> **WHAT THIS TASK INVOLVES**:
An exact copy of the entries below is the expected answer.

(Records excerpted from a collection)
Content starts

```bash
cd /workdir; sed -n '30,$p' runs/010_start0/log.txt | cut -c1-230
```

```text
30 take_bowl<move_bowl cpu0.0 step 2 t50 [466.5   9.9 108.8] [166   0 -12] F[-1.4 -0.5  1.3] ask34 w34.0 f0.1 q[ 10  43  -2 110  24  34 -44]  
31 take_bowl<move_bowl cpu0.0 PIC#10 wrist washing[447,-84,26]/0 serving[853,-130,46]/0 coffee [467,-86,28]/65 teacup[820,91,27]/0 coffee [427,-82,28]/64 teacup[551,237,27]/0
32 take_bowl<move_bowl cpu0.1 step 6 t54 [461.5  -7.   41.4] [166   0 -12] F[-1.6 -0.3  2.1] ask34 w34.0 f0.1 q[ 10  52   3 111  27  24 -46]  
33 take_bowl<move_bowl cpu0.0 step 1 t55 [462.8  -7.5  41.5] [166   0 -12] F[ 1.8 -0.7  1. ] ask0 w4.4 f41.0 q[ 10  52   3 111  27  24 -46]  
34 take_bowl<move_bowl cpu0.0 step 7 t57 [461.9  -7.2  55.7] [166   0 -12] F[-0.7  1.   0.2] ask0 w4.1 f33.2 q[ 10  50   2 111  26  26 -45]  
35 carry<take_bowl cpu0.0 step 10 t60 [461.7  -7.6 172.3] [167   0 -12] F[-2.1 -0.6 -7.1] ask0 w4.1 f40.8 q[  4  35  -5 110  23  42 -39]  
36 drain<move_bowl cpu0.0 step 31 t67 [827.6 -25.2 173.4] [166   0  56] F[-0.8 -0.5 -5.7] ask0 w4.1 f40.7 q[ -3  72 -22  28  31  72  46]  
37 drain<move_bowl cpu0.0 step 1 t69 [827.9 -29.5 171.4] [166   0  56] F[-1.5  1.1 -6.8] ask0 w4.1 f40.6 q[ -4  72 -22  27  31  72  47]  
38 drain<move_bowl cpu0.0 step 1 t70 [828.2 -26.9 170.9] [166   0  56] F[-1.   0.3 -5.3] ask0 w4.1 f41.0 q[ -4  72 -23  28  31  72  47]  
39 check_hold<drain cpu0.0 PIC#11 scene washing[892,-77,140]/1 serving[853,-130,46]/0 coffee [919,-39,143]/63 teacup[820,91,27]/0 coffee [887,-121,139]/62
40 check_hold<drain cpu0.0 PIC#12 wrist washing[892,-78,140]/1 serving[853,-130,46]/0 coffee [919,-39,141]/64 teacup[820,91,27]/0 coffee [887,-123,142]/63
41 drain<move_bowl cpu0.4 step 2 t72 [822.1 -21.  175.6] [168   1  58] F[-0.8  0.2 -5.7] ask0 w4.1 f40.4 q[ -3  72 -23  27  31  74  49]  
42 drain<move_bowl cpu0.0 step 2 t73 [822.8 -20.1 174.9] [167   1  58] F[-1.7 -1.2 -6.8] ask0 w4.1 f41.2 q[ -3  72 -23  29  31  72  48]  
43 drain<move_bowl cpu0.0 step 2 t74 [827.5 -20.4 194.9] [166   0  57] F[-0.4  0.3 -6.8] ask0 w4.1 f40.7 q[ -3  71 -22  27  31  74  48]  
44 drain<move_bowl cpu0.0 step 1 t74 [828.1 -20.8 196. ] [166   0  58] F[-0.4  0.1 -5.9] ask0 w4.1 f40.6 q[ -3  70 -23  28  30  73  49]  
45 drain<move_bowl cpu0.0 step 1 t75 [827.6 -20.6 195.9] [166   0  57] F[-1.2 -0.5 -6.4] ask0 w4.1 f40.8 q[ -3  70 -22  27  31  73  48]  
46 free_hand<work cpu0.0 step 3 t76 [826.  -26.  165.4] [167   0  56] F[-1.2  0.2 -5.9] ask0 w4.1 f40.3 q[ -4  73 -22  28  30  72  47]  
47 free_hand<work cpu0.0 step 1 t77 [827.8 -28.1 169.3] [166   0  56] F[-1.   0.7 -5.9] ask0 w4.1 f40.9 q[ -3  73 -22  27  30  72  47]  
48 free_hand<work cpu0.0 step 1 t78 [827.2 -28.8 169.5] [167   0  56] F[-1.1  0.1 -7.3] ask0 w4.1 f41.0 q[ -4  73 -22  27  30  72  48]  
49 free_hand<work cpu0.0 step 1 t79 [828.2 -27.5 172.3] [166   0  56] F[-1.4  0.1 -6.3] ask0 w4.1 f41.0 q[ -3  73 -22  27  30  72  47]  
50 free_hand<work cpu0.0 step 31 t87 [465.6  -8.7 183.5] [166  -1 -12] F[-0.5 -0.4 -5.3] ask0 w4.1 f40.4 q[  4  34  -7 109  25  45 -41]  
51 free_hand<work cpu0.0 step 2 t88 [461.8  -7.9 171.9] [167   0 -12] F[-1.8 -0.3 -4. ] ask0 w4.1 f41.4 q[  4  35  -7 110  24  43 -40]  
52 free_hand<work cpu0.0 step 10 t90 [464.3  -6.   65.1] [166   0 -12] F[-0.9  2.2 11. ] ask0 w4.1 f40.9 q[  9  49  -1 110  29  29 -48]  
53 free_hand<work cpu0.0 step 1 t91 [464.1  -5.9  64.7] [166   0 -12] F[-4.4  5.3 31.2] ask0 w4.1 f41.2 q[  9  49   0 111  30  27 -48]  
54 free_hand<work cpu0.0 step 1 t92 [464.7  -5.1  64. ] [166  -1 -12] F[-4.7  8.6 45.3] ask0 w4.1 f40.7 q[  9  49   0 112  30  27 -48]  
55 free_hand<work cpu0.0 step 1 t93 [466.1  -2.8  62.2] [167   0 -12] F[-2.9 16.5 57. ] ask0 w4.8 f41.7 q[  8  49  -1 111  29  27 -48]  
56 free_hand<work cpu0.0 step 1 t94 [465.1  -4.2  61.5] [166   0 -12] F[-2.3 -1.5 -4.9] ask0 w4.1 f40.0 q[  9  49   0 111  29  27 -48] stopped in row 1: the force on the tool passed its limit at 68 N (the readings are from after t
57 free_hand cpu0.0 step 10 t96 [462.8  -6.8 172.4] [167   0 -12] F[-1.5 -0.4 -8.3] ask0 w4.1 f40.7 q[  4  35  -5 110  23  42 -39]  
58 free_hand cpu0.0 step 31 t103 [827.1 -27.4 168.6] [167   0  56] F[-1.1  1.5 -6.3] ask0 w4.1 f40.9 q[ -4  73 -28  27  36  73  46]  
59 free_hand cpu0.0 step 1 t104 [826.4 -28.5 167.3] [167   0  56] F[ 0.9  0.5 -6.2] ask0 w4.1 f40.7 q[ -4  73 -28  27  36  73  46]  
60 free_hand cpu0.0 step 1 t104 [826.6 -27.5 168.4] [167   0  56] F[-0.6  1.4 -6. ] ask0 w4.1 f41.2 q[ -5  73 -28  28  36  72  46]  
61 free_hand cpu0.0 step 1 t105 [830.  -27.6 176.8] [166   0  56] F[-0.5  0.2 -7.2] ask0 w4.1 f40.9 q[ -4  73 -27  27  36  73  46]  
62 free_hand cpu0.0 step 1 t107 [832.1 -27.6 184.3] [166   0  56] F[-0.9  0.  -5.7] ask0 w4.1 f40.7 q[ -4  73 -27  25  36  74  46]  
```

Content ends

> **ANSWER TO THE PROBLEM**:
```bash
cd /workdir; sed -n '30,$p' runs/010_start0/log.txt | cut -c1-230
```

```text
30 take_bowl<move_bowl cpu0.0 step 2 t50 [466.5   9.9 108.8] [166   0 -12] F[-1.4 -0.5  1.3] ask34 w34.0 f0.1 q[ 10  43  -2 110  24  34 -44]  
31 take_bowl<move_bowl cpu0.0 PIC#10 wrist washing[447,-84,26]/0 serving[853,-130,46]/0 coffee [467,-86,28]/65 teacup[820,91,27]/0 coffee [427,-82,28]/64 teacup[551,237,27]/0
32 take_bowl<move_bowl cpu0.1 step 6 t54 [461.5  -7.   41.4] [166   0 -12] F[-1.6 -0.3  2.1] ask34 w34.0 f0.1 q[ 10  52   3 111  27  24 -46]  
33 take_bowl<move_bowl cpu0.0 step 1 t55 [462.8  -7.5  41.5] [166   0 -12] F[ 1.8 -0.7  1. ] ask0 w4.4 f41.0 q[ 10  52   3 111  27  24 -46]  
34 take_bowl<move_bowl cpu0.0 step 7 t57 [461.9  -7.2  55.7] [166   0 -12] F[-0.7  1.   0.2] ask0 w4.1 f33.2 q[ 10  50   2 111  26  26 -45]  
35 carry<take_bowl cpu0.0 step 10 t60 [461.7  -7.6 172.3] [167   0 -12] F[-2.1 -0.6 -7.1] ask0 w4.1 f40.8 q[  4  35  -5 110  23  42 -39]  
36 drain<move_bowl cpu0.0 step 31 t67 [827.6 -25.2 173.4] [166   0  56] F[-0.8 -0.5 -5.7] ask0 w4.1 f40.7 q[ -3  72 -22  28  31  72  46]  
37 drain<move_bowl cpu0.0 step 1 t69 [827.9 -29.5 171.4] [166   0  56] F[-1.5  1.1 -6.8] ask0 w4.1 f40.6 q[ -4  72 -22  27  31  72  47]  
38 drain<move_bowl cpu0.0 step 1 t70 [828.2 -26.9 170.9] [166   0  56] F[-1.   0.3 -5.3] ask0 w4.1 f41.0 q[ -4  72 -23  28  31  72  47]  
39 check_hold<drain cpu0.0 PIC#11 scene washing[892,-77,140]/1 serving[853,-130,46]/0 coffee [919,-39,143]/63 teacup[820,91,27]/0 coffee [887,-121,139]/62
40 check_hold<drain cpu0.0 PIC#12 wrist washing[892,-78,140]/1 serving[853,-130,46]/0 coffee [919,-39,141]/64 teacup[820,91,27]/0 coffee [887,-123,142]/63
41 drain<move_bowl cpu0.4 step 2 t72 [822.1 -21.  175.6] [168   1  58] F[-0.8  0.2 -5.7] ask0 w4.1 f40.4 q[ -3  72 -23  27  31  74  49]  
42 drain<move_bowl cpu0.0 step 2 t73 [822.8 -20.1 174.9] [167   1  58] F[-1.7 -1.2 -6.8] ask0 w4.1 f41.2 q[ -3  72 -23  29  31  72  48]  
43 drain<move_bowl cpu0.0 step 2 t74 [827.5 -20.4 194.9] [166   0  57] F[-0.4  0.3 -6.8] ask0 w4.1 f40.7 q[ -3  71 -22  27  31  74  48]  
44 drain<move_bowl cpu0.0 step 1 t74 [828.1 -20.8 196. ] [166   0  58] F[-0.4  0.1 -5.9] ask0 w4.1 f40.6 q[ -3  70 -23  28  30  73  49]  
45 drain<move_bowl cpu0.0 step 1 t75 [827.6 -20.6 195.9] [166   0  57] F[-1.2 -0.5 -6.4] ask0 w4.1 f40.8 q[ -3  70 -22  27  31  73  48]  
46 free_hand<work cpu0.0 step 3 t76 [826.  -26.  165.4] [167   0  56] F[-1.2  0.2 -5.9] ask0 w4.1 f40.3 q[ -4  73 -22  28  30  72  47]  
47 free_hand<work cpu0.0 step 1 t77 [827.8 -28.1 169.3] [166   0  56] F[-1.   0.7 -5.9] ask0 w4.1 f40.9 q[ -3  73 -22  27  30  72  47]  
48 free_hand<work cpu0.0 step 1 t78 [827.2 -28.8 169.5] [167   0  56] F[-1.1  0.1 -7.3] ask0 w4.1 f41.0 q[ -4  73 -22  27  30  72  48]  
49 free_hand<work cpu0.0 step 1 t79 [828.2 -27.5 172.3] [166   0  56] F[-1.4  0.1 -6.3] ask0 w4.1 f41.0 q[ -3  73 -22  27  30  72  47]  
50 free_hand<work cpu0.0 step 31 t87 [465.6  -8.7 183.5] [166  -1 -12] F[-0.5 -0.4 -5.3] ask0 w4.1 f40.4 q[  4  34  -7 109  25  45 -41]  
51 free_hand<work cpu0.0 step 2 t88 [461.8  -7.9 171.9] [167   0 -12] F[-1.8 -0.3 -4. ] ask0 w4.1 f41.4 q[  4  35  -7 110  24  43 -40]  
52 free_hand<work cpu0.0 step 10 t90 [464.3  -6.   65.1] [166   0 -12] F[-0.9  2.2 11. ] ask0 w4.1 f40.9 q[  9  49  -1 110  29  29 -48]  
53 free_hand<work cpu0.0 step 1 t91 [464.1  -5.9  64.7] [166   0 -12] F[-4.4  5.3 31.2] ask0 w4.1 f41.2 q[  9  49   0 111  30  27 -48]  
54 free_hand<work cpu0.0 step 1 t92 [464.7  -5.1  64. ] [166  -1 -12] F[-4.7  8.6 45.3] ask0 w4.1 f40.7 q[  9  49   0 112  30  27 -48]  
55 free_hand<work cpu0.0 step 1 t93 [466.1  -2.8  62.2] [167   0 -12] F[-2.9 16.5 57. ] ask0 w4.8 f41.7 q[  8  49  -1 111  29  27 -48]  
56 free_hand<work cpu0.0 step 1 t94 [465.1  -4.2  61.5] [166   0 -12] F[-2.3 -1.5 -4.9] ask0 w4.1 f40.0 q[  9  49   0 111  29  27 -48] stopped in row 1: the force on the tool passed its limit at 68 N (the readings are from after t
57 free_hand cpu0.0 step 10 t96 [462.8  -6.8 172.4] [167   0 -12] F[-1.5 -0.4 -8.3] ask0 w4.1 f40.7 q[  4  35  -5 110  23  42 -39]  
58 free_hand cpu0.0 step 31 t103 [827.1 -27.4 168.6] [167   0  56] F[-1.1  1.5 -6.3] ask0 w4.1 f40.9 q[ -4  73 -28  27  36  73  46]  
59 free_hand cpu0.0 step 1 t104 [826.4 -28.5 167.3] [167   0  56] F[ 0.9  0.5 -6.2] ask0 w4.1 f40.7 q[ -4  73 -28  27  36  73  46]  
60 free_hand cpu0.0 step 1 t104 [826.6 -27.5 168.4] [167   0  56] F[-0.6  1.4 -6. ] ask0 w4.1 f41.2 q[ -5  73 -28  28  36  72  46]  
61 free_hand cpu0.0 step 1 t105 [830.  -27.6 176.8] [166   0  56] F[-0.5  0.2 -7.2] ask0 w4.1 f40.9 q[ -4  73 -27  27  36  73  46]  
62 free_hand cpu0.0 step 1 t107 [832.1 -27.6 184.3] [166   0  56] F[-0.9  0.  -5.7] ask0 w4.1 f40.7 q[ -4  73 -27  25  36  74  46]  
```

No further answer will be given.